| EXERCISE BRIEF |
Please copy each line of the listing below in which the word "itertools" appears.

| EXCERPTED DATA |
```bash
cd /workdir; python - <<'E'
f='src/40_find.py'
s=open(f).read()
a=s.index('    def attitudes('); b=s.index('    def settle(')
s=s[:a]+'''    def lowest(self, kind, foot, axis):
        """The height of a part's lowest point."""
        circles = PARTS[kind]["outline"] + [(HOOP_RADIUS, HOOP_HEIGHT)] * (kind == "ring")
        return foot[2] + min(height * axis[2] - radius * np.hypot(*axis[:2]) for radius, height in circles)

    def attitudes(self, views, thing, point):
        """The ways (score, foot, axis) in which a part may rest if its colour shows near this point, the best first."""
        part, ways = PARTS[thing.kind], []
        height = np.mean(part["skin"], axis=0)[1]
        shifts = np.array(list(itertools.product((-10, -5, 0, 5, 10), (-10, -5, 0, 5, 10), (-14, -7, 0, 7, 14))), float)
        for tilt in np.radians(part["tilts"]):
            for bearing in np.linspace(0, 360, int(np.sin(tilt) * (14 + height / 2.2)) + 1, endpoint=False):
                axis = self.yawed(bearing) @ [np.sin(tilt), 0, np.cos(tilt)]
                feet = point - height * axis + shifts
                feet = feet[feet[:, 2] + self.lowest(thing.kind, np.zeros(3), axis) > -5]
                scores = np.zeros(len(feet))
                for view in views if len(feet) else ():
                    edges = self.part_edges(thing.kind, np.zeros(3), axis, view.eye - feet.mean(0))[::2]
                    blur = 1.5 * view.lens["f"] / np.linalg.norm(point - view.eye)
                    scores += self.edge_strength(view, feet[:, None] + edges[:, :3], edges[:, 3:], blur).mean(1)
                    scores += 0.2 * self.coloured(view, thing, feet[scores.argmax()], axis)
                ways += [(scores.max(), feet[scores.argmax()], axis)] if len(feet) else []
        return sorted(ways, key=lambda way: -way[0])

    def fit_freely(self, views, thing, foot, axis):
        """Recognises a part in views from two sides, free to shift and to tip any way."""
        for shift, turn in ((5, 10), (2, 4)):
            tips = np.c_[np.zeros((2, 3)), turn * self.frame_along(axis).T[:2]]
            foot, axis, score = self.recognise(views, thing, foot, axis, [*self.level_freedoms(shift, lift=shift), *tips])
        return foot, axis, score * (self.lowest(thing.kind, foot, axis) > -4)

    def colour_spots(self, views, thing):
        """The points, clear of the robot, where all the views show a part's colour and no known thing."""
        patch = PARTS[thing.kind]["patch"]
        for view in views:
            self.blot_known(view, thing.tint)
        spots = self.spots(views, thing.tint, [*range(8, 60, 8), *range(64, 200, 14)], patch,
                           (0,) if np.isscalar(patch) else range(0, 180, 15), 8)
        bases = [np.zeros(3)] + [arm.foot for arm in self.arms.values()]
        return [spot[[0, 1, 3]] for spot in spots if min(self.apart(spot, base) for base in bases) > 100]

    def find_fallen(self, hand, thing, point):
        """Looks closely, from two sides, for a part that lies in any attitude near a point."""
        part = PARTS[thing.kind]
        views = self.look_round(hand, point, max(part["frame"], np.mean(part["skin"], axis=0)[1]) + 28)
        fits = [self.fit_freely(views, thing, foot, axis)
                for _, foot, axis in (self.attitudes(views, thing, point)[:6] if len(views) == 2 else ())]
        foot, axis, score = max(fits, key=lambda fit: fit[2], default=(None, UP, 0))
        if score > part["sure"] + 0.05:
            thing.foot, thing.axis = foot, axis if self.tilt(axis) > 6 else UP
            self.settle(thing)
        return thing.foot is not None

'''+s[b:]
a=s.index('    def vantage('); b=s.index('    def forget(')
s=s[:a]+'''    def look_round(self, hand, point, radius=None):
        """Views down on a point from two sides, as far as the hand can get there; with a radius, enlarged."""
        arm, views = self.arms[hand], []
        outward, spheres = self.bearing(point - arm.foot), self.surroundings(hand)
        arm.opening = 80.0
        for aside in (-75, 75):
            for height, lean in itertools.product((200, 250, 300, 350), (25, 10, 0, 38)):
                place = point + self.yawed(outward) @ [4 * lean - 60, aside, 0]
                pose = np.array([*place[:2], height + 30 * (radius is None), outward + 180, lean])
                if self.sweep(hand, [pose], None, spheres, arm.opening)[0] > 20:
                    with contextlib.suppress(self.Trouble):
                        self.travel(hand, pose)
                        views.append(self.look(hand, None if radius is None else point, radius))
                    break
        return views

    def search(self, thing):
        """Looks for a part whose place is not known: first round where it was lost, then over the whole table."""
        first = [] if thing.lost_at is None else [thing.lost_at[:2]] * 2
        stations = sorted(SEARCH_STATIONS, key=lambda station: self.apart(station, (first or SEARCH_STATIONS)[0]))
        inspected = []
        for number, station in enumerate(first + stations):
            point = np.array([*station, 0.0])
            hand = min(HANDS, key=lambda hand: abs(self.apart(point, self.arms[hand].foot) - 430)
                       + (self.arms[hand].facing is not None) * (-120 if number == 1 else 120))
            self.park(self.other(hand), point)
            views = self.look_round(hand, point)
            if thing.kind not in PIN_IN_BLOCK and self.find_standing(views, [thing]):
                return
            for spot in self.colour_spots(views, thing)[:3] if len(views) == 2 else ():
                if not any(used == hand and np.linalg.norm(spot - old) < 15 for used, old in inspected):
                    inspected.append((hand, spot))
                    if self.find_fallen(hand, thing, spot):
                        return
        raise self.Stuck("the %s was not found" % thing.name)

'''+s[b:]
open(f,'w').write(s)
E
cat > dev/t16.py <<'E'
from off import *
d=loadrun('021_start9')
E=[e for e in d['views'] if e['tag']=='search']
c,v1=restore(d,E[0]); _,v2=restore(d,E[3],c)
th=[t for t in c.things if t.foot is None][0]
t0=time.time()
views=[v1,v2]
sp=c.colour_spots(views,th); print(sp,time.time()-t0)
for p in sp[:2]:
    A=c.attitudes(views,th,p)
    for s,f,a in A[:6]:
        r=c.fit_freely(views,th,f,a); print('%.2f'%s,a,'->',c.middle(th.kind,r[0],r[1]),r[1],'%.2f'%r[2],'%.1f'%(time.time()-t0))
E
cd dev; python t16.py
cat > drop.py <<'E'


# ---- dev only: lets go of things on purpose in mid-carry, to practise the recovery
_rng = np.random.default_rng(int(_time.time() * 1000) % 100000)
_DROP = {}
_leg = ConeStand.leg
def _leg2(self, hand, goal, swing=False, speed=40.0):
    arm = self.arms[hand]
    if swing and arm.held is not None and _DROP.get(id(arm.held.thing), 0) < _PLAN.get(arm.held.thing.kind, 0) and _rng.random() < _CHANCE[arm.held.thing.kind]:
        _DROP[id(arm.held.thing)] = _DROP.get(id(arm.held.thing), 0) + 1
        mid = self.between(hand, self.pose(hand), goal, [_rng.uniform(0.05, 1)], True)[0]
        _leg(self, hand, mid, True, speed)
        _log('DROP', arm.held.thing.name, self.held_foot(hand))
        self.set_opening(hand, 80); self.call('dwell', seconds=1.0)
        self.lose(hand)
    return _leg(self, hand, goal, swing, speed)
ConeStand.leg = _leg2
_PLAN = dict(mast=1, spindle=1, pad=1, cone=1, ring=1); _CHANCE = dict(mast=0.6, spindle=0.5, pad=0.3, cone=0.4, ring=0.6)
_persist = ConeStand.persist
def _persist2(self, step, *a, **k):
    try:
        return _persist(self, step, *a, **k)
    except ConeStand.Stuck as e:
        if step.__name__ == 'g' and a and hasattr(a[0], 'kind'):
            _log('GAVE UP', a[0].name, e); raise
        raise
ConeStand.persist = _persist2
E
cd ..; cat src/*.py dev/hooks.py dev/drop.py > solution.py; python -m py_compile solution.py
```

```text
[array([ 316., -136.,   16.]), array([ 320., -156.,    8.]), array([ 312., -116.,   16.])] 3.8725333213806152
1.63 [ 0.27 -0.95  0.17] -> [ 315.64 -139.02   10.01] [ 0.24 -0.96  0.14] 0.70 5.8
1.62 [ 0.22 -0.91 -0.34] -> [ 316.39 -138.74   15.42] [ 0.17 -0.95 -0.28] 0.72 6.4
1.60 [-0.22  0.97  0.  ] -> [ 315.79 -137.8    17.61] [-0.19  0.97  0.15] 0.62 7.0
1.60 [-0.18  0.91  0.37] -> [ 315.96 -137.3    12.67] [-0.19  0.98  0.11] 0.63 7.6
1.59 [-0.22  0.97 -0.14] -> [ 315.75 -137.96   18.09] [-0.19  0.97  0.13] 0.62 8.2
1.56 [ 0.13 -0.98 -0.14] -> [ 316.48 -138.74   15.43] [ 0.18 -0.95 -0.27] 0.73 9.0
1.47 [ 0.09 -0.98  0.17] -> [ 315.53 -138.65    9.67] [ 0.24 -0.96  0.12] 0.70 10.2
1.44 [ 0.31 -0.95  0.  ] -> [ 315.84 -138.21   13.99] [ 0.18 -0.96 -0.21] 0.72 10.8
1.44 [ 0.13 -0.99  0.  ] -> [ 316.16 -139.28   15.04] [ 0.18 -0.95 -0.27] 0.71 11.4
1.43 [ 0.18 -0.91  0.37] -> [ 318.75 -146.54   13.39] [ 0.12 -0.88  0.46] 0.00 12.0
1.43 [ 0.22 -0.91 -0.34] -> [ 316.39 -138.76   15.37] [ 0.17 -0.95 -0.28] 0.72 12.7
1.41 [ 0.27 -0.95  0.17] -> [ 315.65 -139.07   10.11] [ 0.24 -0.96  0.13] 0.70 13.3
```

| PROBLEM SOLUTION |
        shifts = np.array(list(itertools.product((-10, -5, 0, 5, 10), (-10, -5, 0, 5, 10), (-14, -7, 0, 7, 14))), float)
            for height, lean in itertools.product((200, 250, 300, 350), (25, 10, 0, 38)):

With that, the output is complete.